Sefton and Mi Ling had finally found themselves laughing together at a completely safe conversation about recent celebrity misdemeanours. Sefton was pleased when she went from that to ones she knew about herself, because, as he’d suspected, she was sometimes at the sort of party that had paparazzi waiting outside. It was safe for her to talk about what her famous acquaintances got up to there.

After a while he took a risk and held up his phone to show her a picture of Spatley. ‘Is that the bloke who got killed?’ she said.

‘What about this one?’ He showed her a picture of Tunstall, then Staunce, but the only result was her frowning at him. These people meant nothing to her other than faces on the telly. ‘Would you know if they’d been here?’

‘Course I would,’ she said. ‘We all know when someone famous comes through. Are you a reporter or something?’

‘Look at this,’ he said, showing her a picture of Rupert Rudlin taken from CCTV footage.

‘That’s-’ She stopped. She was looking at the phone intently. ‘I don’t know the man, but-’

‘But?’

‘The woman he’s with … she’s a mate of mine.’

Sefton realized that he was looking at her in shock. He made himself point to the image of the woman who, a few moments after this picture had been taken, would be thrown up against the wall. ‘Her, you mean?’

‘Yeah. She left here. I mean, suddenly. I mean she still owes them money. Nobody knows where she went.’

‘What’s her name?’ The woman looked suddenly awkward, wondering again if she should get involved with this. ‘Listen, look at me, look at me, I’m not after her to harm her, I’m trying to save her. You believe me, don’t you?’

The woman considered for a moment, then finally nodded. ‘That’s Mary. Mary Arthur. She wasn’t full time here. She did jobs on the side. When she disappeared … we all said she must have made it big, gone to Saudi.’

‘Do you know where she lived?’

‘Somewhere in Muswell Hill.’

‘This is saving lives…’

‘That’s all I know.’

The door burst open and an enormous man in a Brazilian football strip, carrying a baseball bat, with a bar through his nose and a huge moustache, threw himself at Sefton.

* * *

Costain jumped back off the bed, his hands in the air. ‘Mate, mate, I didn’t touch her!’

His own assailant, shaved head and paunch, pretty designer T-shirt with a much-copied image of some Seventies model, hefty about the limbs, obviously used to dealing damage and carrying what looked like a specialist hunting knife, instinctively glanced at the woman.

Costain wrenched his arm over, made him drop the knife and dived for the door.

* * *

Sefton felt his bruised ribs as the Brazil fan made to smash him across the body. He danced out of the way, avoided the grasp and headed for the door. He saw Mi Ling carefully not reacting, then he was out of there, into the corridor, where he could hear a whole stampede of footsteps rushing up the stairs. There was Costain, dashing out of a door in front of him. They looked at each other. ‘Window?’ said Costain. They grabbed for it, and started to haul it away from its sealed, peeling paintwork.

* * *

‘Fuck,’ said Quill, panting as he arrived at the door, Ross beside him. ‘Fuck.’ He hammered on the door, rang the doorbell, and then kicked it for good measure.

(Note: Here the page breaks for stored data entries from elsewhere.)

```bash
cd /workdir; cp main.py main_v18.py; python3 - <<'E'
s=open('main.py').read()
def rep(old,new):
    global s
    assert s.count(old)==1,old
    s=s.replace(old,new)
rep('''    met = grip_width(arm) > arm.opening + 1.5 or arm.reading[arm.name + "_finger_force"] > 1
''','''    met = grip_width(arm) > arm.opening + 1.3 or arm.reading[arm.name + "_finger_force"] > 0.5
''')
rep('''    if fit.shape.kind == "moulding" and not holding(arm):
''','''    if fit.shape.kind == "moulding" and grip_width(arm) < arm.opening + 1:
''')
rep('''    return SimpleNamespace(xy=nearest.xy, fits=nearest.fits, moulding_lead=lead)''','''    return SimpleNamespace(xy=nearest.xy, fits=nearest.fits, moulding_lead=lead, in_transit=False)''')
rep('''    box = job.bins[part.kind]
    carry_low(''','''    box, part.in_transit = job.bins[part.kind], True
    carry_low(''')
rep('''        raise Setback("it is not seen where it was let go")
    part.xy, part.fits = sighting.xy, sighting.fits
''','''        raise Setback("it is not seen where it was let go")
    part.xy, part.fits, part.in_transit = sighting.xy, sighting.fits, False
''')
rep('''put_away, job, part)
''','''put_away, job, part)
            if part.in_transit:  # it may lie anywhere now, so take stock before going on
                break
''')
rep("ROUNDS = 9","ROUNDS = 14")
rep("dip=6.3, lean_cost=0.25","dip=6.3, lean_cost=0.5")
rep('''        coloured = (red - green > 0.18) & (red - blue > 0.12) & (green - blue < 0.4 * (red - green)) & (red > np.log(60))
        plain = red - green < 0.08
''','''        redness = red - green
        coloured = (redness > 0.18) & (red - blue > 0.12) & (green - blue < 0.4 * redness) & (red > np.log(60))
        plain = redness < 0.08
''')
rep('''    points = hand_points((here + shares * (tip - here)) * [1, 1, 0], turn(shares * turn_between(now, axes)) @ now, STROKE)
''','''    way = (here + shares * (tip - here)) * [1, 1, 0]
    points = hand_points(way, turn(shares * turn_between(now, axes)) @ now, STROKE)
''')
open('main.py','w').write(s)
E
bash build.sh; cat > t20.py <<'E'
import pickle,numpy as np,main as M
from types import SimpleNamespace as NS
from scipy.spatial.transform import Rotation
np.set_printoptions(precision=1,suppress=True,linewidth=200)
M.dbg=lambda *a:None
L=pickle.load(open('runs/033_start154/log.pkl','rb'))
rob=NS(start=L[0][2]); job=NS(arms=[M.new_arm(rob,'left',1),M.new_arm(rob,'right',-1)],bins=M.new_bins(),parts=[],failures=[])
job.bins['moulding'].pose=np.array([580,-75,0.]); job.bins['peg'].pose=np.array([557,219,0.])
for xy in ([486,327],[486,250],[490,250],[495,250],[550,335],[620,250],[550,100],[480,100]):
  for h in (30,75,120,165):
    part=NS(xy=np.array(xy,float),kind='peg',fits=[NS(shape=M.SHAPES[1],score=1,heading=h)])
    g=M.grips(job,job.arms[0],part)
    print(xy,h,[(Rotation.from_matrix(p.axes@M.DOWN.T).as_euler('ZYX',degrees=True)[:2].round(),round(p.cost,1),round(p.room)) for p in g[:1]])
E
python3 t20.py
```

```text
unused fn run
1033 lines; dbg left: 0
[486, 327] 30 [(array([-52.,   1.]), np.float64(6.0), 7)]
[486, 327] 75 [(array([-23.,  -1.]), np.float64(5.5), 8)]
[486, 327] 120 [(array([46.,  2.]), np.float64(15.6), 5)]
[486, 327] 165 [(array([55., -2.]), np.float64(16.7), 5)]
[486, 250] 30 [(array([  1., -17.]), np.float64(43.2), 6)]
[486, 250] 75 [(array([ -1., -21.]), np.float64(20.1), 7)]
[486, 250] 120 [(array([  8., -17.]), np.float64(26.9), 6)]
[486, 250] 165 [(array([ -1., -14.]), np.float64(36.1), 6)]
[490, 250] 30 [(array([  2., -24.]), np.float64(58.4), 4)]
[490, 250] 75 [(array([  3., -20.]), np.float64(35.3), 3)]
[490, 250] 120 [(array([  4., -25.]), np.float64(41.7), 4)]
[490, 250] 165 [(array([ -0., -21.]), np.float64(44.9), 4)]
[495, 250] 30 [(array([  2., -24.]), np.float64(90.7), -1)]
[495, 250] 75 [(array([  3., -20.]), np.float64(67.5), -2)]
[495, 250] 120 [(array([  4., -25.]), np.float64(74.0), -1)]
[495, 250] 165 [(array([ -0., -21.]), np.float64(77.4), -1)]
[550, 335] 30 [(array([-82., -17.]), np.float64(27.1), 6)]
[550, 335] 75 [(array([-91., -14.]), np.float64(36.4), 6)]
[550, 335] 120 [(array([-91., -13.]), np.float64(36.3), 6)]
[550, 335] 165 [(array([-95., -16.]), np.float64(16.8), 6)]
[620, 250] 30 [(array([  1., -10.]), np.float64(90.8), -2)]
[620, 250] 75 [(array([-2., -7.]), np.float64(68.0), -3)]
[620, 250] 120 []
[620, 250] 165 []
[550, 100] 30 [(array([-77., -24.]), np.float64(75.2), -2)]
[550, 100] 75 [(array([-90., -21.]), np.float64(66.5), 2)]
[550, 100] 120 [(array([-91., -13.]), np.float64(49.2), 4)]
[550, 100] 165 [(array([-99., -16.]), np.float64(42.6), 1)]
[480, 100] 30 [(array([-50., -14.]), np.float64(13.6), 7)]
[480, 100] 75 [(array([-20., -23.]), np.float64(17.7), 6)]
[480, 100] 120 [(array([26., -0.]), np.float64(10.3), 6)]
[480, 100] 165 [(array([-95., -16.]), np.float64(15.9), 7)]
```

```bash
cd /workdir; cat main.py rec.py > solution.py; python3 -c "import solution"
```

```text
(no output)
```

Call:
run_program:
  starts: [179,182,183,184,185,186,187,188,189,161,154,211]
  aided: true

The door opened and a woman he assumed to be the one who’d welcomed Costain and Sefton looked out. ‘This is a private-’

Quill shoved his warrant card in her face. ‘I know what this is. My name is DI James Quill, and the two men you’re having a go at are police officers on an operation. So unless you want to be party to assaulting a police officer-’

There came a crash from behind the building. ‘I think,’ said the woman, her voice dripping with contempt, ‘you’ll find they just left.’